Defining Definitions Down
From The Wall Street JournalKeywords for American Cultural Studies
Edited by Bruce Burgett and Glenn Hendler
New York University, 288 pages, $22.95
In 1976, the British Marxist critic Raymond Williams published Keywords: A Vocabulary of Culture and Society. It was a work of genuine scholarship, tracing the semantic histories of certain words — such as “alienation”, “bourgeois”, “country” and “development” — that have specialized political meanings. However odious Williams’s politics might have been (he died in 1988), he at least had the wit, when defining “jargon,” to note that “it is . . . in relation to an opposing intellectual position such as Marxism that some of the most regular dismissive uses of ‘jargon’ are now found.’”
Now comes Keywords for American Cultural Studies, modeled on Williams’s work, except that editors Bruce Burgett and Glenn Hendler have dispensed with scholarship, humor and even the semantic history of the “keywords” under discussion. Instead, the words’ political meaning is all that matters — or at least it is all that matters in cultural studies departments at universities across America, where this book no doubt will prove catnip for professors. As it happens, Mr. Burgett, a professor of Interdisciplinary Arts and Sciences at the University of Washington, and Mr. Hendler, who teaches English and American Studies at Fordham University in New York, have foregone providing their own analysis of “jargon,” possibly because the book itself amounts to a 288-page definition of the word.
Keywords
does begin with a formal bow toward Williams’s distinction between words as they are used in specialized political vocabularies and as they are regarded by philologists or lexicographers — who are rather condescendingly described here as offering a mere “discourse of expertise” to which these political “vocabularies,” with their “critical interdisciplinarity,” may be expected to “provide a counterpoint.”
But it is a counterpoint without melody. The Burgett and Hendler “vocabularies” have nothing but contempt for the “discourse of expertise,” i.e., traditional language scholarship. The new political vocabularies, they say, “treat knowledge not as a product of research that can be validated only in established disciplines and by credentialing institutions, but as a process that is responsive to the diverse constituencies that use and revise the meanings of the keywords that govern our understandings of the present, the future, and the past.”
I can’t remember when I’ve read quite such a chilling passage as that. It’s another way of saying that you can forget about the immensely complex historical facts of language and meaning. Meanings are ideologically determined. It used to be Humpty Dumpty who insisted: “When I use a word, it means just what I choose it to mean — neither more nor less.” Now it’s “diverse constituencies” making it up as they go along. What words actually have meant to English speakers up until the day before yesterday is of no interest to the contributors to Keywords.

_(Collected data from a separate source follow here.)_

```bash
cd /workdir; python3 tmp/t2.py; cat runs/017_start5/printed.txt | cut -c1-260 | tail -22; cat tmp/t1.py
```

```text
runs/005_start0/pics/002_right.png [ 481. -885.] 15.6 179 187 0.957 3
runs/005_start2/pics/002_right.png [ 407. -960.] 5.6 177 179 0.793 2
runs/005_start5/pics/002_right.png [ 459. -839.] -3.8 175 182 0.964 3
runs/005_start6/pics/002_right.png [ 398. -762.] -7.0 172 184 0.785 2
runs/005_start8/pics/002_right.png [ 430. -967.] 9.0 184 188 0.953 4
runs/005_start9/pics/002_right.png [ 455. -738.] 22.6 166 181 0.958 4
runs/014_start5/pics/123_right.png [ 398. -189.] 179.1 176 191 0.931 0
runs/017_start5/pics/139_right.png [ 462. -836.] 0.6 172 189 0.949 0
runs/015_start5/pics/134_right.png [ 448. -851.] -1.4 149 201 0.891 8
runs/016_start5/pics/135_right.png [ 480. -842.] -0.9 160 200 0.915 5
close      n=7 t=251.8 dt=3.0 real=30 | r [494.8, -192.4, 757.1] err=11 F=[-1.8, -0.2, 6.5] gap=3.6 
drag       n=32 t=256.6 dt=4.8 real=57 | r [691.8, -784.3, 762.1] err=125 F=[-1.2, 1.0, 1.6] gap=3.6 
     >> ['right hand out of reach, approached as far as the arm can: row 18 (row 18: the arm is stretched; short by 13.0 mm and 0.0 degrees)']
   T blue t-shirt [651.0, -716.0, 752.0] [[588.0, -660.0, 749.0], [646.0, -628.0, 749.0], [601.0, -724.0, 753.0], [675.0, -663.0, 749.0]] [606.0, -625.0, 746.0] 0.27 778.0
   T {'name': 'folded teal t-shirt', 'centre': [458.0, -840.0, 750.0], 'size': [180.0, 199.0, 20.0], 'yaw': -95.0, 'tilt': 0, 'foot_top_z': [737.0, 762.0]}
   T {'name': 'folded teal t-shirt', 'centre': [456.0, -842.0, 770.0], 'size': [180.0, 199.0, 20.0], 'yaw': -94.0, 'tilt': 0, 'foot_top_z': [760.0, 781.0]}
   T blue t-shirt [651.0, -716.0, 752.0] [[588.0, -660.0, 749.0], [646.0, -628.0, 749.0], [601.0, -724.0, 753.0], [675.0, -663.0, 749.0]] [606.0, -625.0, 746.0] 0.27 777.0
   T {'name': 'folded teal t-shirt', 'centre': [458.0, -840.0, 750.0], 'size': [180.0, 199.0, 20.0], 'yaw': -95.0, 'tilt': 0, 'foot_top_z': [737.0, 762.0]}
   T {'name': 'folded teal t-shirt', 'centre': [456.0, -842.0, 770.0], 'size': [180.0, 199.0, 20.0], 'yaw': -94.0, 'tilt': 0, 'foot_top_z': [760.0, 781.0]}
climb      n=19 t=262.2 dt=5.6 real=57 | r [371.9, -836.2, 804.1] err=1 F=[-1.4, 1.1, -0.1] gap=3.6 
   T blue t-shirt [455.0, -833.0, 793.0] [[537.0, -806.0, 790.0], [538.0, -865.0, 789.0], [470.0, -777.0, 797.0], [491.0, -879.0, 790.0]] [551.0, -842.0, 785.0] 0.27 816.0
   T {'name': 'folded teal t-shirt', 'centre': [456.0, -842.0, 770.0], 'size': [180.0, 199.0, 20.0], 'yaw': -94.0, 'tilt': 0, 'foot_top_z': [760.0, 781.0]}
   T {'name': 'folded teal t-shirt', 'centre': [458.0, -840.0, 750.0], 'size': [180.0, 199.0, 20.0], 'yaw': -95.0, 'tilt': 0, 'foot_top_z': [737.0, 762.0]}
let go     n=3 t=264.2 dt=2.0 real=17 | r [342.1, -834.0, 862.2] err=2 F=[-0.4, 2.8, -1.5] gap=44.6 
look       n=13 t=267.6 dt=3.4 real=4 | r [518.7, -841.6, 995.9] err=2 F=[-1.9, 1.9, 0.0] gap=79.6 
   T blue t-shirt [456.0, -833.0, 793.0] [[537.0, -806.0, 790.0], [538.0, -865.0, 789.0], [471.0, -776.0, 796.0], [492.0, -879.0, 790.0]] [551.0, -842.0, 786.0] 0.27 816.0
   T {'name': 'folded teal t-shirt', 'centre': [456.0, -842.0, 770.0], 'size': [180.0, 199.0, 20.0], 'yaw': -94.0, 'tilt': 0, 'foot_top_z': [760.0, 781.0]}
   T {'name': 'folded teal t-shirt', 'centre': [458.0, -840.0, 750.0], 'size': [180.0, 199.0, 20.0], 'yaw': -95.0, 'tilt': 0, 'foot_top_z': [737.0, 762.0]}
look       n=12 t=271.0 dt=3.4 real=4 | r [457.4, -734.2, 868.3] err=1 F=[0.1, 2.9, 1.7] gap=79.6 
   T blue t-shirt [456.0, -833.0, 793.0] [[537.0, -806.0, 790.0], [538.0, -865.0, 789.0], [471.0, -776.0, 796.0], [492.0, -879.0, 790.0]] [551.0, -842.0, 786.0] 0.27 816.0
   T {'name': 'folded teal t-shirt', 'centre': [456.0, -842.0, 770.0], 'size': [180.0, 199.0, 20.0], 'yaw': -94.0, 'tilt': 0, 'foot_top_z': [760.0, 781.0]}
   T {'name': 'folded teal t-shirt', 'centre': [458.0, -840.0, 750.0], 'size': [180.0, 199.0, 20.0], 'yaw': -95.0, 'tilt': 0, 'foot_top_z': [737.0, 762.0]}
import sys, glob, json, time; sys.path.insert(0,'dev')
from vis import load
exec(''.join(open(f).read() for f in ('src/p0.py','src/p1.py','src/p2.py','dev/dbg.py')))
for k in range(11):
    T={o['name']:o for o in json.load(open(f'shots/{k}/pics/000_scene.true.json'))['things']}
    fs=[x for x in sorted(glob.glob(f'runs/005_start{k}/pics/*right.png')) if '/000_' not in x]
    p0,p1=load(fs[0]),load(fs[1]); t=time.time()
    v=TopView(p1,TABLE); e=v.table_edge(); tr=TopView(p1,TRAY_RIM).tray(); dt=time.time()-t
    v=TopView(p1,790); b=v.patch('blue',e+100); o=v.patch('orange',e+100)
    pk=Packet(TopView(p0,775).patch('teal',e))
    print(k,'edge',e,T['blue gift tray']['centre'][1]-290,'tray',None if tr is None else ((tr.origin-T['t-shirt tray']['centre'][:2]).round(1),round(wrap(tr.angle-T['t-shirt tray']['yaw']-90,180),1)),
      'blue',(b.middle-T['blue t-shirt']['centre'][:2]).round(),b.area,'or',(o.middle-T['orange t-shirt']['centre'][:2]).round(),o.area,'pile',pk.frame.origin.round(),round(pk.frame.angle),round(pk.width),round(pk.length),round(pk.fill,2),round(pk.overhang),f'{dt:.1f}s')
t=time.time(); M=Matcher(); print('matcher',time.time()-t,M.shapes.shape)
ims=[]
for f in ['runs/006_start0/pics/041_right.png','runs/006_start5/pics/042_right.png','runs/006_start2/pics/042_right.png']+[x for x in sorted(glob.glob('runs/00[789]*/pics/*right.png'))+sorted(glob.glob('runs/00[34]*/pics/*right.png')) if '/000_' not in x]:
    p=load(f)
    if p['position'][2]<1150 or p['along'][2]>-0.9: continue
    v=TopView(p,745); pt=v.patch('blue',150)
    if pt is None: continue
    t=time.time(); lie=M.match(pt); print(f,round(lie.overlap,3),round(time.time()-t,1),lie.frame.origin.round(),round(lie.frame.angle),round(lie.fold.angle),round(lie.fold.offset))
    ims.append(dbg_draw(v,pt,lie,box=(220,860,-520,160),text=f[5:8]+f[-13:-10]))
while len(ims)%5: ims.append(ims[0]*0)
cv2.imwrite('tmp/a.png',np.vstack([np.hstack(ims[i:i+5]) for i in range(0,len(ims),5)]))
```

To understand how this politicization of language works in practice, consider a word such as “family.” Carla L. Peterson, a professor of English, women’s studies, American studies and African-American studies at the University of Maryland, writes the book’s article on this word, taking off from Williams’s observation that the family as we understand it today is an invention of the 19th-century bourgeoisie.
Now as then, she goes on to tell us, the bourgeois family “often functions as a code word intended to stigmatize the deviant, those placed beyond the norm by virtue of their race, sexuality, class, or other social identities.”
Say that this observation is true. Is it central to the meaning of the word “family” as most people understand it? Aren’t families more important for what they include than what they exclude? Not to Prof. Peterson, whose focus is entirely on “family” as an instrument of exclusion — and therefore oppression.
After Prof. Peterson expatiates on the attempts of the African-American family, outlawed under slavery, to assimilate itself to bourgeois and patriarchal norms, she hails the advent of “brave new families” that are “indifferent to traditional concepts of blood, nuclear structures, and lineage” and are “the result of resourceful and creative action.” Meanwhile, she says, “social conservatives” feebly protest their loss of power “to exclude deviants from the national family.”
Regardless of what you might think of Prof. Peterson’s celebration of the “brave new families,” her discussion leaves out a great deal and begs a lot of questions that those “social conservatives” might want to raise if they were treated as anything but a force of reaction.
“Reaction,” by the way, is not in the book, though you might have thought it a keyword, so useful is it for excluding political deviants. “Capitalism” is here (“not just an economic structure, but also the conflicts and contradictions inherent in that structure”), but not “socialism”, “sexism”, “racism” or “homophobia,” which might seem a bit odd, considering how central these concepts are to the ideology out of which this book has been written.
But a moment’s thought should tell us why. These “keywords” are just a little too key. If the same sort of deconstruction were practiced on them that “capitalism” or “economy” or “colonial” or “empire” are submitted to, the exercise might bring down this intellectual house of cards.